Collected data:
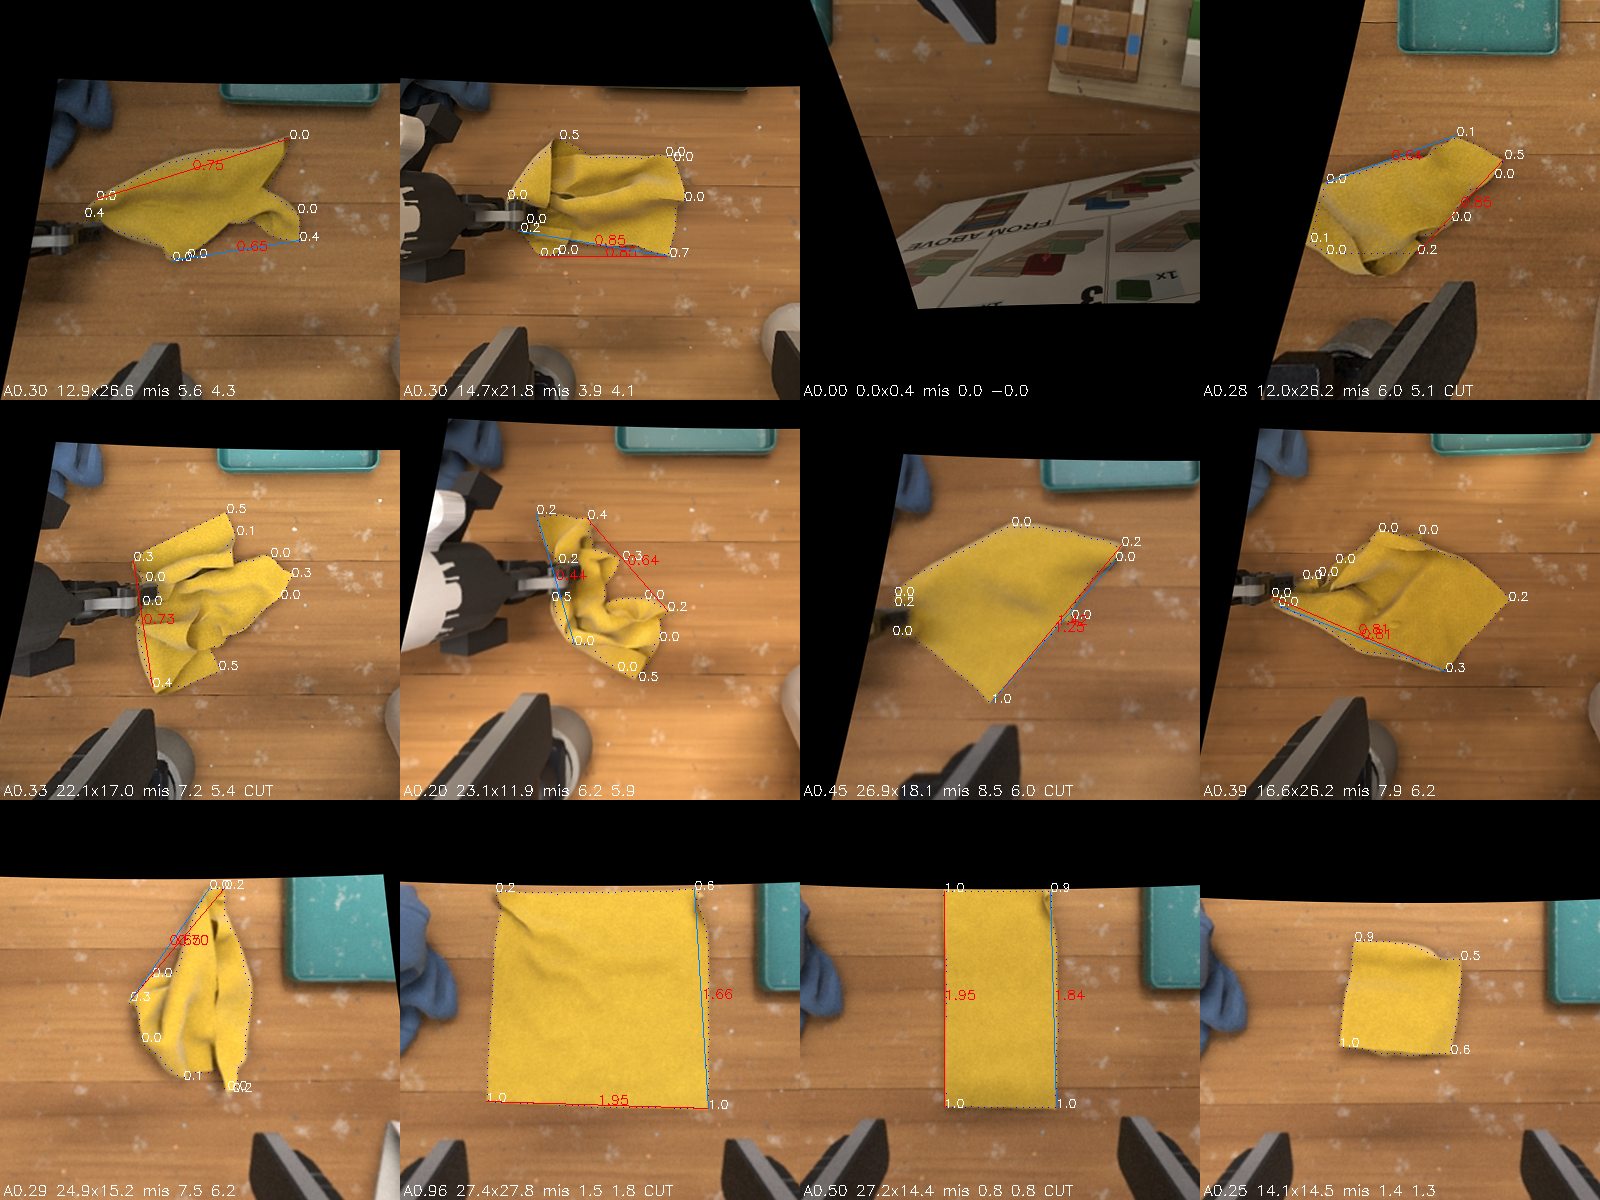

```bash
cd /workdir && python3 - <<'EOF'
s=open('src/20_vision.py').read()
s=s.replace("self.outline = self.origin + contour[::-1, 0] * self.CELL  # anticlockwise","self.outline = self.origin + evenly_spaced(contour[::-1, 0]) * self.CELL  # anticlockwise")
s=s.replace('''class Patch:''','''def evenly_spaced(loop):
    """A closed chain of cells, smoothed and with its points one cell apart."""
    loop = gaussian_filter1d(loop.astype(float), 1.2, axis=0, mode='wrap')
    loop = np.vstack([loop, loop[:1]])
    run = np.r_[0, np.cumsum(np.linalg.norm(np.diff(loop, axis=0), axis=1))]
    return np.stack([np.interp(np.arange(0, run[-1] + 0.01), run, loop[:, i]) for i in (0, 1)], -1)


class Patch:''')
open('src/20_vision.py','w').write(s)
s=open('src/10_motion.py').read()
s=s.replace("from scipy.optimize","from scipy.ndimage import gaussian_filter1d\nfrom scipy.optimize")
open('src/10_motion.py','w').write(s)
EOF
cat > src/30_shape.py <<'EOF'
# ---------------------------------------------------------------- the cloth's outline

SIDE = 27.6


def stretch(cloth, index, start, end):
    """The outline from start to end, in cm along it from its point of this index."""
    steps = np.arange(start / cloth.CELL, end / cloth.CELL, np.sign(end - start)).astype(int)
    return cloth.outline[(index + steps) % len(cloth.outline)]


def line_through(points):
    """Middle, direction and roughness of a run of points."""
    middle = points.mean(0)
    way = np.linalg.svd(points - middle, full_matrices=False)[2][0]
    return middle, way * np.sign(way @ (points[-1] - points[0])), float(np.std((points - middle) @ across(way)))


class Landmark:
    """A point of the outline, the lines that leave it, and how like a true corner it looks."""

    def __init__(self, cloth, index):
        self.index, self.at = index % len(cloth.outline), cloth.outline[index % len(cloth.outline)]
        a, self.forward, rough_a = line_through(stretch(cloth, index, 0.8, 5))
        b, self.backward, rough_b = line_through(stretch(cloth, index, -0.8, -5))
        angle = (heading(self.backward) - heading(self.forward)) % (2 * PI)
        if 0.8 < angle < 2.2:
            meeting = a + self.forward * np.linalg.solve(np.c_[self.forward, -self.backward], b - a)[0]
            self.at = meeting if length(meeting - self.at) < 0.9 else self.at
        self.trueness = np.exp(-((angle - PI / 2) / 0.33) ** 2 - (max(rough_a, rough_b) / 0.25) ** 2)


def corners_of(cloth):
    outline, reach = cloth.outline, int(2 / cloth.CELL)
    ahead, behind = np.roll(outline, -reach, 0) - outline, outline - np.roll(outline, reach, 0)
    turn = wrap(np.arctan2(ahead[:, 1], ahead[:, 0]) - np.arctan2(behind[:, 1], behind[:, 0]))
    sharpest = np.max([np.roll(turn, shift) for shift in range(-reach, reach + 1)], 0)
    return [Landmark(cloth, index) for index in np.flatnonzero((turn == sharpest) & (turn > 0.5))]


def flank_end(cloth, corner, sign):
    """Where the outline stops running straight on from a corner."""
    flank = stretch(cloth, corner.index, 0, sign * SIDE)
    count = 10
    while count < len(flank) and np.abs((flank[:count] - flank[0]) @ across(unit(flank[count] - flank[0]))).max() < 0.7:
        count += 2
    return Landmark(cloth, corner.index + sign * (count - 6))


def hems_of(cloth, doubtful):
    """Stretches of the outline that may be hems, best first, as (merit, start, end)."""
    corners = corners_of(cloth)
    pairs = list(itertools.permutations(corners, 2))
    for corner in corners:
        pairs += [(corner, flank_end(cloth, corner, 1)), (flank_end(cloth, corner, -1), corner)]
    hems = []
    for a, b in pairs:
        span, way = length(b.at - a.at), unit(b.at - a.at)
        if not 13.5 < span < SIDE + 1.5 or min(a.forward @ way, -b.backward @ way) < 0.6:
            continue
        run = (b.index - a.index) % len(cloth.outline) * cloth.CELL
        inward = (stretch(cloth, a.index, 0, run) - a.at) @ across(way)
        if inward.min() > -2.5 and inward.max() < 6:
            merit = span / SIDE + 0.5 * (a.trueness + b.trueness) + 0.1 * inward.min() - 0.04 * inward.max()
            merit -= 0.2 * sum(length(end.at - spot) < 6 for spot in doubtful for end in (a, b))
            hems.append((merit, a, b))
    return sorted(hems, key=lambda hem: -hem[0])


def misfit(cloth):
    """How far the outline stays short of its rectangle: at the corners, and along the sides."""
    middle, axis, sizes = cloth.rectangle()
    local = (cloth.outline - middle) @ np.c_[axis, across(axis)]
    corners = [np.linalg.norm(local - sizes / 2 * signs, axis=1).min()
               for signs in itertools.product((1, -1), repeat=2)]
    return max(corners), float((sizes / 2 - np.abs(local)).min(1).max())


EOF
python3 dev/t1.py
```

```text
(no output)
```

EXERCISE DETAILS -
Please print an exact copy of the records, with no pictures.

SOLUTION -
```bash
cd /workdir && python3 - <<'EOF'
s=open('src/20_vision.py').read()
s=s.replace("self.outline = self.origin + contour[::-1, 0] * self.CELL  # anticlockwise","self.outline = self.origin + evenly_spaced(contour[::-1, 0]) * self.CELL  # anticlockwise")
s=s.replace('''class Patch:''','''def evenly_spaced(loop):
    """A closed chain of cells, smoothed and with its points one cell apart."""
    loop = gaussian_filter1d(loop.astype(float), 1.2, axis=0, mode='wrap')
    loop = np.vstack([loop, loop[:1]])
    run = np.r_[0, np.cumsum(np.linalg.norm(np.diff(loop, axis=0), axis=1))]
    return np.stack([np.interp(np.arange(0, run[-1] + 0.01), run, loop[:, i]) for i in (0, 1)], -1)


class Patch:''')
open('src/20_vision.py','w').write(s)
s=open('src/10_motion.py').read()
s=s.replace("from scipy.optimize","from scipy.ndimage import gaussian_filter1d\nfrom scipy.optimize")
open('src/10_motion.py','w').write(s)
EOF
cat > src/30_shape.py <<'EOF'
# ---------------------------------------------------------------- the cloth's outline

SIDE = 27.6


def stretch(cloth, index, start, end):
    """The outline from start to end, in cm along it from its point of this index."""
    steps = np.arange(start / cloth.CELL, end / cloth.CELL, np.sign(end - start)).astype(int)
    return cloth.outline[(index + steps) % len(cloth.outline)]


def line_through(points):
    """Middle, direction and roughness of a run of points."""
    middle = points.mean(0)
    way = np.linalg.svd(points - middle, full_matrices=False)[2][0]
    return middle, way * np.sign(way @ (points[-1] - points[0])), float(np.std((points - middle) @ across(way)))


class Landmark:
    """A point of the outline, the lines that leave it, and how like a true corner it looks."""

    def __init__(self, cloth, index):
        self.index, self.at = index % len(cloth.outline), cloth.outline[index % len(cloth.outline)]
        a, self.forward, rough_a = line_through(stretch(cloth, index, 0.8, 5))
        b, self.backward, rough_b = line_through(stretch(cloth, index, -0.8, -5))
        angle = (heading(self.backward) - heading(self.forward)) % (2 * PI)
        if 0.8 < angle < 2.2:
            meeting = a + self.forward * np.linalg.solve(np.c_[self.forward, -self.backward], b - a)[0]
            self.at = meeting if length(meeting - self.at) < 0.9 else self.at
        self.trueness = np.exp(-((angle - PI / 2) / 0.33) ** 2 - (max(rough_a, rough_b) / 0.25) ** 2)


def corners_of(cloth):
    outline, reach = cloth.outline, int(2 / cloth.CELL)
    ahead, behind = np.roll(outline, -reach, 0) - outline, outline - np.roll(outline, reach, 0)
    turn = wrap(np.arctan2(ahead[:, 1], ahead[:, 0]) - np.arctan2(behind[:, 1], behind[:, 0]))
    sharpest = np.max([np.roll(turn, shift) for shift in range(-reach, reach + 1)], 0)
    return [Landmark(cloth, index) for index in np.flatnonzero((turn == sharpest) & (turn > 0.5))]


def flank_end(cloth, corner, sign):
    """Where the outline stops running straight on from a corner."""
    flank = stretch(cloth, corner.index, 0, sign * SIDE)
    count = 10
    while count < len(flank) and np.abs((flank[:count] - flank[0]) @ across(unit(flank[count] - flank[0]))).max() < 0.7:
        count += 2
    return Landmark(cloth, corner.index + sign * (count - 6))


def hems_of(cloth, doubtful):
    """Stretches of the outline that may be hems, best first, as (merit, start, end)."""
    corners = corners_of(cloth)
    pairs = list(itertools.permutations(corners, 2))
    for corner in corners:
        pairs += [(corner, flank_end(cloth, corner, 1)), (flank_end(cloth, corner, -1), corner)]
    hems = []
    for a, b in pairs:
        span, way = length(b.at - a.at), unit(b.at - a.at)
        if not 13.5 < span < SIDE + 1.5 or min(a.forward @ way, -b.backward @ way) < 0.6:
            continue
        run = (b.index - a.index) % len(cloth.outline) * cloth.CELL
        inward = (stretch(cloth, a.index, 0, run) - a.at) @ across(way)
        if inward.min() > -2.5 and inward.max() < 6:
            merit = span / SIDE + 0.5 * (a.trueness + b.trueness) + 0.1 * inward.min() - 0.04 * inward.max()
            merit -= 0.2 * sum(length(end.at - spot) < 6 for spot in doubtful for end in (a, b))
            hems.append((merit, a, b))
    return sorted(hems, key=lambda hem: -hem[0])


def misfit(cloth):
    """How far the outline stays short of its rectangle: at the corners, and along the sides."""
    middle, axis, sizes = cloth.rectangle()
    local = (cloth.outline - middle) @ np.c_[axis, across(axis)]
    corners = [np.linalg.norm(local - sizes / 2 * signs, axis=1).min()
               for signs in itertools.product((1, -1), repeat=2)]
    return max(corners), float((sizes / 2 - np.abs(local)).min(1).max())


EOF
python3 dev/t1.py
```

```text
(no output)
```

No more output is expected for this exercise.